The original plan was for them to come to us either for the day or stay overnight if they wanted to this Saturday the 27th. They all live 10-15 minutes away from each other, so the plan was for my dad to ride with one of them. My sisters have both since backed out of coming for different reasons. They are half-siblings from my mom's side (she passed away when I was 18), so they are not my dad's kids, but were willing/suggested helping as a solid to me which was appreciated. I have emotional frustration as this has been a larger pattern with my sisters, but am looking for more logistical solutions here.
My husband has said he is willing to drive up, get my dad, drive back down and then take him home when we're all done, but its going to be 8 hours of driving. We went up to my dad's for Thanksgiving this year and are at a point where it is extremely uncomfortable between pregnancy, the cat hair everywhere, and our son needing to nap around 1. My dad has had knee issues and while he gets around driving locally fine, he would not be up for making the drive himself which is understandable.
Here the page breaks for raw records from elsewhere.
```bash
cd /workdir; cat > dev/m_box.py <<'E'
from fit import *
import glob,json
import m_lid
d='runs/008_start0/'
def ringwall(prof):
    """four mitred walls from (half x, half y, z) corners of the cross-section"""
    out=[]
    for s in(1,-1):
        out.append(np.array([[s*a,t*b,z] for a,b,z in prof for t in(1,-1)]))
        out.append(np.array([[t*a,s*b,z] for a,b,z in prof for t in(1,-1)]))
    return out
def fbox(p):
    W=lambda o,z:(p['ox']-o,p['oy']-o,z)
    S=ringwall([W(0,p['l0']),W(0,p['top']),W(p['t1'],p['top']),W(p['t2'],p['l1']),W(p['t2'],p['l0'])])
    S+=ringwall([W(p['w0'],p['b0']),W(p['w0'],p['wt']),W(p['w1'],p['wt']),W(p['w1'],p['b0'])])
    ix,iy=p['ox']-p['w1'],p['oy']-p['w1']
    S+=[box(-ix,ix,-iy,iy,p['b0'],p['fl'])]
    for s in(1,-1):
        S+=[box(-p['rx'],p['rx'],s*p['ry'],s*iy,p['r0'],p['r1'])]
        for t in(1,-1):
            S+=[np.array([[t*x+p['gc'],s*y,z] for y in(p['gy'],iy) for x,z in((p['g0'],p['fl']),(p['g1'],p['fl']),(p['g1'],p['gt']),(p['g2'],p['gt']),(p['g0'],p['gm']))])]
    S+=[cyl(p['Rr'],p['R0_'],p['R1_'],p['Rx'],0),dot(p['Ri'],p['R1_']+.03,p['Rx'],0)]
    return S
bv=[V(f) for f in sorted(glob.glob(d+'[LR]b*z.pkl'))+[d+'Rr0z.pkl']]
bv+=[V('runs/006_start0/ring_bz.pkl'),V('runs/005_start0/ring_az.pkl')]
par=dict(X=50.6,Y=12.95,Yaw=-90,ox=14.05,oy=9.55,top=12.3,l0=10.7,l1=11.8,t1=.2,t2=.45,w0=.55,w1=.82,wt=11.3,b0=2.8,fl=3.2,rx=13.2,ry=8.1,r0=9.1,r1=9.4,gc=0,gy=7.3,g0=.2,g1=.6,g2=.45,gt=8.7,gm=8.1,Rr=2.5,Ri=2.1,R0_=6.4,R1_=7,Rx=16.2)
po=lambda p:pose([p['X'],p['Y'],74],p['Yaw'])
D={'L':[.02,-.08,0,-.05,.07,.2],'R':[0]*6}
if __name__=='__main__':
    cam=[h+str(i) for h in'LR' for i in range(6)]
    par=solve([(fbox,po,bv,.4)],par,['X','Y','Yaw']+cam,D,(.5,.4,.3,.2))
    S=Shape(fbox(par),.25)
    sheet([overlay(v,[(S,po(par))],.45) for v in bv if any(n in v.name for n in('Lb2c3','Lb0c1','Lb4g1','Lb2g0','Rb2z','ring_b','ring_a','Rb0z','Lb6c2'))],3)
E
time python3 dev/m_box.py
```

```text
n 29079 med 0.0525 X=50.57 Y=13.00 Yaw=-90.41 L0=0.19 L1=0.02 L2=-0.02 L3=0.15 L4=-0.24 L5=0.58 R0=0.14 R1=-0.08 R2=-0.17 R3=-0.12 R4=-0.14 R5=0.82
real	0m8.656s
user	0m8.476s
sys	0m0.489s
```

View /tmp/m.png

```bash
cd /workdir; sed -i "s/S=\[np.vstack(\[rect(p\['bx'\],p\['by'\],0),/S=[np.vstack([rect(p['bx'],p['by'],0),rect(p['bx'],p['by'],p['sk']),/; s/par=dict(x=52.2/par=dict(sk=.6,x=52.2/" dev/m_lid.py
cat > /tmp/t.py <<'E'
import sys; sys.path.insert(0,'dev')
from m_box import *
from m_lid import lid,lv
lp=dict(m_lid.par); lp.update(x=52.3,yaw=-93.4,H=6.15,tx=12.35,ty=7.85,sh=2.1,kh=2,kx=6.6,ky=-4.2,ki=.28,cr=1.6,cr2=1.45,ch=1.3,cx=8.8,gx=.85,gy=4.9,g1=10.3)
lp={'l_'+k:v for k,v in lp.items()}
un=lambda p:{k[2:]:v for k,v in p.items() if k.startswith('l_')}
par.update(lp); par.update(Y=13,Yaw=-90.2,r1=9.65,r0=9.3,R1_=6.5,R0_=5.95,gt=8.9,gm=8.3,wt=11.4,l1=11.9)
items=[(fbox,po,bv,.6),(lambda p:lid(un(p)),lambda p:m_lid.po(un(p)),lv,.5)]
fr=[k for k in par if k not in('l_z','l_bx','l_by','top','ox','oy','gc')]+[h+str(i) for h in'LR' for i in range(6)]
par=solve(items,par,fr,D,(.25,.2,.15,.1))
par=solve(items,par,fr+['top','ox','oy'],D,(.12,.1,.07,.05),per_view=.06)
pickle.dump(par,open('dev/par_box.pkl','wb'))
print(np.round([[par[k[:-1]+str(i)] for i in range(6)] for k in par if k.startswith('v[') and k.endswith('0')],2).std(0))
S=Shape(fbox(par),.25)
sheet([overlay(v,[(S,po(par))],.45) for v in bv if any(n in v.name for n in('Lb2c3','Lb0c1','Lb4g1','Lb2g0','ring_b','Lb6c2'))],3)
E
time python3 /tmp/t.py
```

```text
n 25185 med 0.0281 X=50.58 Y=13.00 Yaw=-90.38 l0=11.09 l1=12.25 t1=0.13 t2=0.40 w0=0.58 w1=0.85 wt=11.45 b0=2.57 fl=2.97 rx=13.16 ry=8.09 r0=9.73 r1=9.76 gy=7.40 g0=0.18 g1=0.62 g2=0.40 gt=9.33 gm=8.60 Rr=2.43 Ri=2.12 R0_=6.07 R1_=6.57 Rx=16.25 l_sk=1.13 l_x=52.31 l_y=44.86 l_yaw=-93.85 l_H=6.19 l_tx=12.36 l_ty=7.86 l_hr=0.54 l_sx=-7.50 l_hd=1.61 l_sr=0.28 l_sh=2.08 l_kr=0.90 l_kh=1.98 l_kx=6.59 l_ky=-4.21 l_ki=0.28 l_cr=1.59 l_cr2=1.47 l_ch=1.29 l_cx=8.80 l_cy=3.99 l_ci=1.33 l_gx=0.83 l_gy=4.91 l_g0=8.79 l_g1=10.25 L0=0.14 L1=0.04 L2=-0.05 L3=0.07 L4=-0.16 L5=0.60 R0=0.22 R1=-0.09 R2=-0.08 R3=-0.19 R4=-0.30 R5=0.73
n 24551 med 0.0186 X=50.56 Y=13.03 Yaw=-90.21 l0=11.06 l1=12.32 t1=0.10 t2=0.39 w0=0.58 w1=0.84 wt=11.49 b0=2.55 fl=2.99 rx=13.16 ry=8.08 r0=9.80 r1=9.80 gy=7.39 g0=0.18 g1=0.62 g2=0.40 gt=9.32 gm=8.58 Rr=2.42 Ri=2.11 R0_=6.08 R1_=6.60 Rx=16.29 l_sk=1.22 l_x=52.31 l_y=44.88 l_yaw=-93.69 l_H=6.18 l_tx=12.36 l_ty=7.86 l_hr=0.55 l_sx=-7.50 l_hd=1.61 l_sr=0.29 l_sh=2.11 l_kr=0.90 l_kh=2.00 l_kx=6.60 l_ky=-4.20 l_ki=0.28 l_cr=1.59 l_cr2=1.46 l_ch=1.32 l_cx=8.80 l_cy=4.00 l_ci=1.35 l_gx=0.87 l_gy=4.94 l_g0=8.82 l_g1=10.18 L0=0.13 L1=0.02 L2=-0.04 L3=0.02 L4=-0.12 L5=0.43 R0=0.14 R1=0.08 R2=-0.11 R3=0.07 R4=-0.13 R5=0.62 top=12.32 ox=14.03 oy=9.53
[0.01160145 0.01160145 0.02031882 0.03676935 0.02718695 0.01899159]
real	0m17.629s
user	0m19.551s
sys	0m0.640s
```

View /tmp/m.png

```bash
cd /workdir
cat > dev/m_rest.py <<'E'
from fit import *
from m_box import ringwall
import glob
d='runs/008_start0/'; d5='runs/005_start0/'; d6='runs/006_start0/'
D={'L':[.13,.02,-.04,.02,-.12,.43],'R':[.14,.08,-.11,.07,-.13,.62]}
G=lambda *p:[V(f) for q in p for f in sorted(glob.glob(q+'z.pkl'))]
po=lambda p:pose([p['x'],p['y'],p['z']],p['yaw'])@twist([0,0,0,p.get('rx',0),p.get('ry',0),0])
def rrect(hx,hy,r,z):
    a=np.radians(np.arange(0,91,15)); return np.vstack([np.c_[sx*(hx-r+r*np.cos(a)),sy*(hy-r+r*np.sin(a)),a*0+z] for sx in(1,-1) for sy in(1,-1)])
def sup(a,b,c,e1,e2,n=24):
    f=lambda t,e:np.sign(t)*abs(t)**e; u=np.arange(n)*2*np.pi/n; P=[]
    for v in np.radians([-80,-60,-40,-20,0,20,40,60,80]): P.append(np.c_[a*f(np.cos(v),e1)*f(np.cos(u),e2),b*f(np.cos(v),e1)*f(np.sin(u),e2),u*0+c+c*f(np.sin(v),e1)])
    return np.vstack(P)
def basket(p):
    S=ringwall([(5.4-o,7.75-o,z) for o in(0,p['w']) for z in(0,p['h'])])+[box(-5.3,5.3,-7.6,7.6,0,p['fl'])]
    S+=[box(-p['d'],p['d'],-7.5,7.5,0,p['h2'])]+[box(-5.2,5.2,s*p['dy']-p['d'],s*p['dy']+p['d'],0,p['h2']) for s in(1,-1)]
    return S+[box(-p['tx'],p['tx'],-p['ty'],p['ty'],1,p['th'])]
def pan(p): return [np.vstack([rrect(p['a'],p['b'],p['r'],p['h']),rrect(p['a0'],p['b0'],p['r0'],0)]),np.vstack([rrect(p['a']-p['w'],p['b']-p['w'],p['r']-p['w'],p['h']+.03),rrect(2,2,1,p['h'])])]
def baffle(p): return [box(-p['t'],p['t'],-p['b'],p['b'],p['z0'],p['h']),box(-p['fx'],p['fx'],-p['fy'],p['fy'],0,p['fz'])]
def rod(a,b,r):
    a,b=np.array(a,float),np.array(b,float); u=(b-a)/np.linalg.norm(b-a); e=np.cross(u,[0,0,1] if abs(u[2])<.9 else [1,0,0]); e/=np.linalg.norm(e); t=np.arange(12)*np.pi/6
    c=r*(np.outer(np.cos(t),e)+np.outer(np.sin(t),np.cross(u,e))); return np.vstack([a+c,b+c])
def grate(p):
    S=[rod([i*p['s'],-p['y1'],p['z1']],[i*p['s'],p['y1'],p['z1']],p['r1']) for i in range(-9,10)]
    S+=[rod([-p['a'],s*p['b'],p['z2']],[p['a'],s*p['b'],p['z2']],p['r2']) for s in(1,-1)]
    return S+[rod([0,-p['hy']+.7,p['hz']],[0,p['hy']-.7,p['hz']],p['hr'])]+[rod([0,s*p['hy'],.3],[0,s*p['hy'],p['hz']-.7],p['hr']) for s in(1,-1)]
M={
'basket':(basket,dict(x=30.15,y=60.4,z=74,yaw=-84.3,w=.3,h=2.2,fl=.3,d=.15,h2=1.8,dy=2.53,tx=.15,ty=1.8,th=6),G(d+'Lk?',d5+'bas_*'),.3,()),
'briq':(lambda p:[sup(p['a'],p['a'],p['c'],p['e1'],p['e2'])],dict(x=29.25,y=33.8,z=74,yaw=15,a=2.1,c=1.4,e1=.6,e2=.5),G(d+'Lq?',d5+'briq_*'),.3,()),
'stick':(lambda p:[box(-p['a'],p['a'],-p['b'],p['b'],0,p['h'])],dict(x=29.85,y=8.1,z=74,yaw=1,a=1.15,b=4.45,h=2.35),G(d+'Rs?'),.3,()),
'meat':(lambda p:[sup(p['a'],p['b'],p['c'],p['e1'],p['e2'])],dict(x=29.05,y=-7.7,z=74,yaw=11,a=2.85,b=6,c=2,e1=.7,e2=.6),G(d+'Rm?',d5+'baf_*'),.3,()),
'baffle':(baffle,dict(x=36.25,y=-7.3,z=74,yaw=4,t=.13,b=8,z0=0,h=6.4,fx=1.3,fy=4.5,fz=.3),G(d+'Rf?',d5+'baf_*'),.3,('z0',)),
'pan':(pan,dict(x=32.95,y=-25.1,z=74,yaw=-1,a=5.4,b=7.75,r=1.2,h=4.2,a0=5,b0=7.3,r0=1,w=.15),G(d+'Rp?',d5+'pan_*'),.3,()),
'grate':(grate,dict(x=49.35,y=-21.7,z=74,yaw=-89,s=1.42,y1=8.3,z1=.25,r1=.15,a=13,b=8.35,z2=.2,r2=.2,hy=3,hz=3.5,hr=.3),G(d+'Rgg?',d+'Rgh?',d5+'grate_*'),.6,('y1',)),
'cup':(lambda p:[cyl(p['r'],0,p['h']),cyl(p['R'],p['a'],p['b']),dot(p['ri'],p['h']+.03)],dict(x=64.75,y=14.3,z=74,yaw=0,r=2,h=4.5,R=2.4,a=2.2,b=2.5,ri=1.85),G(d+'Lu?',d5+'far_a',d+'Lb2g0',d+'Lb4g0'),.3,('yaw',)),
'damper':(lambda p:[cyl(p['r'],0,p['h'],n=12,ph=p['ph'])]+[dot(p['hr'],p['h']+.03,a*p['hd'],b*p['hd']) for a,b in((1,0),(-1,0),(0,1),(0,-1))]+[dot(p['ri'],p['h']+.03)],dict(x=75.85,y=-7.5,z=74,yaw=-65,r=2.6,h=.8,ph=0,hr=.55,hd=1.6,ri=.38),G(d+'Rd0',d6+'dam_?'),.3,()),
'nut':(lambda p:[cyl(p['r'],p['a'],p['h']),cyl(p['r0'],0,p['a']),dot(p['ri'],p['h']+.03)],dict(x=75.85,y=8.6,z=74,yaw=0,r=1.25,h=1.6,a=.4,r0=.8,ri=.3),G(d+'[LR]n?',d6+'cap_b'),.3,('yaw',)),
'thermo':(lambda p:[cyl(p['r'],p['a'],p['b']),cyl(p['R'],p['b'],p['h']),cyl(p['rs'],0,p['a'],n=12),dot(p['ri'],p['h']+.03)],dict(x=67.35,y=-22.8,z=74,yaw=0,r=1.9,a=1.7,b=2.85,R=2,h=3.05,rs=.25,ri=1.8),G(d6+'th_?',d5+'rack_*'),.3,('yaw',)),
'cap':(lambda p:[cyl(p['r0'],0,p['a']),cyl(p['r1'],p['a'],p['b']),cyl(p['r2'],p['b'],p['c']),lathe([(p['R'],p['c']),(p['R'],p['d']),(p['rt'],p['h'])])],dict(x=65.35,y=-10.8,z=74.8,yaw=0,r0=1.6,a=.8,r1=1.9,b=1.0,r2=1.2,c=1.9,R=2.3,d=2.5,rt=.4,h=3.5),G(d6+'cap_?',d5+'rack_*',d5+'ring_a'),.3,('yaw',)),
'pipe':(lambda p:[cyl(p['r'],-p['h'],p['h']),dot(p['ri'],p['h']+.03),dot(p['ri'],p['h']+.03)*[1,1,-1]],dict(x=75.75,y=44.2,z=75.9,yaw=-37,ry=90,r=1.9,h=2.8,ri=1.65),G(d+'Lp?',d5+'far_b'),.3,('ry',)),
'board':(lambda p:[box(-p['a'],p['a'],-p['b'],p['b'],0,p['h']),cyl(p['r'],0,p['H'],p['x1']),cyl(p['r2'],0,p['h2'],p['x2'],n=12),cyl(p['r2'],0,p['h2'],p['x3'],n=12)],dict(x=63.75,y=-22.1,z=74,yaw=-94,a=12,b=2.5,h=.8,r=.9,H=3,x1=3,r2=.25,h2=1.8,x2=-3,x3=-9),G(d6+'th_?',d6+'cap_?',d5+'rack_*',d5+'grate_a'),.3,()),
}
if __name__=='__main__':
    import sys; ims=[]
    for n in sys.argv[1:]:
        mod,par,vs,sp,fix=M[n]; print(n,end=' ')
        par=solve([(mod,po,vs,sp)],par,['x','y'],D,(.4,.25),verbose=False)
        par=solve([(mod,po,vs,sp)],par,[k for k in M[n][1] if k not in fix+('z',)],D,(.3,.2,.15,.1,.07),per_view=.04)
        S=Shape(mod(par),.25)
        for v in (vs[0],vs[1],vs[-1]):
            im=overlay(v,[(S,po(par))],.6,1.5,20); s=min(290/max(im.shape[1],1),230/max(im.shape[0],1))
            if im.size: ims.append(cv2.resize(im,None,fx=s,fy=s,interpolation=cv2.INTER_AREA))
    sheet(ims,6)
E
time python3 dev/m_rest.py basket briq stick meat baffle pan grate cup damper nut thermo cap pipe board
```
I'm trying to figure out if there are any options to transport my dad 2 hours outside of my husband having to drive. Uber would be $200 each way, and NEMT seems like it would be even more expensive. I don't think its fair to my dad that he doesn't get Christmas with his grandson because my sisters flaked, so I'm not looking to cancel. But I also have to balance my husband and child's needs, and it is just not going to be reasonable for us going forward (especially after another baby is born) to do holidays at his place.
I wish the best of luck to you, whatever the circumstances. Afraid this may fall under that huge umbrella of "not everything can be fixed".
Offer sincere apologies, order a cooked Christmas dinner from your local supermarket for your own small family, and enjoy it. Put your feet up instead of staying on them for hours to cook, serve and clean up a dinner that everyone will finish in 20 minutes. It's the only thing that makes sense, considering the circumstances. Dad will be at home with Fluffy (or perhaps by that time Fluffless) and possibly relieved that he doesn't have to pretend to be having a good time just because it's Christmas. I mean, after 82 years, it's not quite magical anymore.
If you feel like it, you can put your toddler on the phone to say "Merry Christmas" to Grandpa.
Your half-sisters seem to be pretty much done with your Dad, so I wouldn't rely on them anymore. Maybe it's time to convince him to move closer to you if you both wish to see each other more and have him in the life of your kids. He's the one with more flexibility -- not you and your family.
I know this doesn't answer the question you asked about transporting him. My suggestion for that is to tell him sorry, it just doesn't work out this year or for future holidays unless he wishes to pay the $400 Uber fee each time.
And please don’t blame your sisters. I know it’s very frustrating, especially last minute, but he’s not their dad and they need to be able to enjoy their holidays. I understand your resentment but you don’t need them to build up resentments for the opposite reason.
And going forward, you may need to rethink your holidays. But please relax and enjoy this one, however it works out. You deserve a nice day with all that you have going on.
previouly I did a lot of running around and coordinating to make sure my father could be at holidays. The stress was too much.